Defcon is a proposal for protocols and other support for a distributed firewall
architecture where the firewall is distributed rather than on the perimiter.
Steve Bellovin has proposed the architecture but was not present due to conflict
of interest, Randy Bush chaired. I arrived at the BOF somewhat late, due to the
need to be in IPv6 for the KRE Appeal discussion. I managed to catch two
presentations, one on MIDCOM applicability and one on requirements for wireless
networks.

Process discussion was around the need for a more focussed charter. The current
charter has a very large number of potentail deliverables. There was also some
discussion around the fact that the chairs were authors for 2 of the three
documents, and whether they would be willing to give up authoriship if they were
to become WG chairs, and whether anybody in the room would be interested in
actually doing the work.
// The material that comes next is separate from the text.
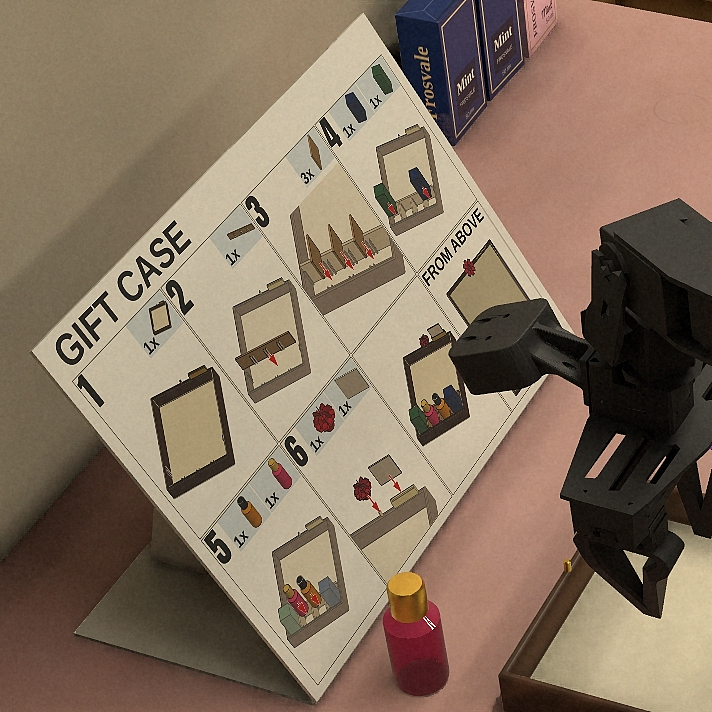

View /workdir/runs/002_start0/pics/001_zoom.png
This discussion was inconclusive, so it is unclear at
this point whether the requisite number of committed people exist for the long
haul, though clearly there is interest.

Technical discussion centered around whether the protocol could be both general
enough to accomodate requirements of specific application protocols yet specific
enough that it would be attractive to vendors and operators and could actually
be implemented and deployed. Ongoiing work on general COPS-based policy was
cited as an example of something that is too general. This question led to a
short "general policy language" rathole discussion. Clearly, if the work is
chartered, there will be need for close interaction with other working groups,
such as SIP and possibly Mobile IP, that will have requirements in the area to
keep the WG grounded in reality. Managing that interaction to come up with
something specific enought to be useful but not overly focussed on one
particular application or area will be a major key for success.

Getting a focussed charter and identifiying people committed for the long haul
is a necessary prerequisite, but the technical problem is clearly an important
one (especially but not exclusivly for wireless).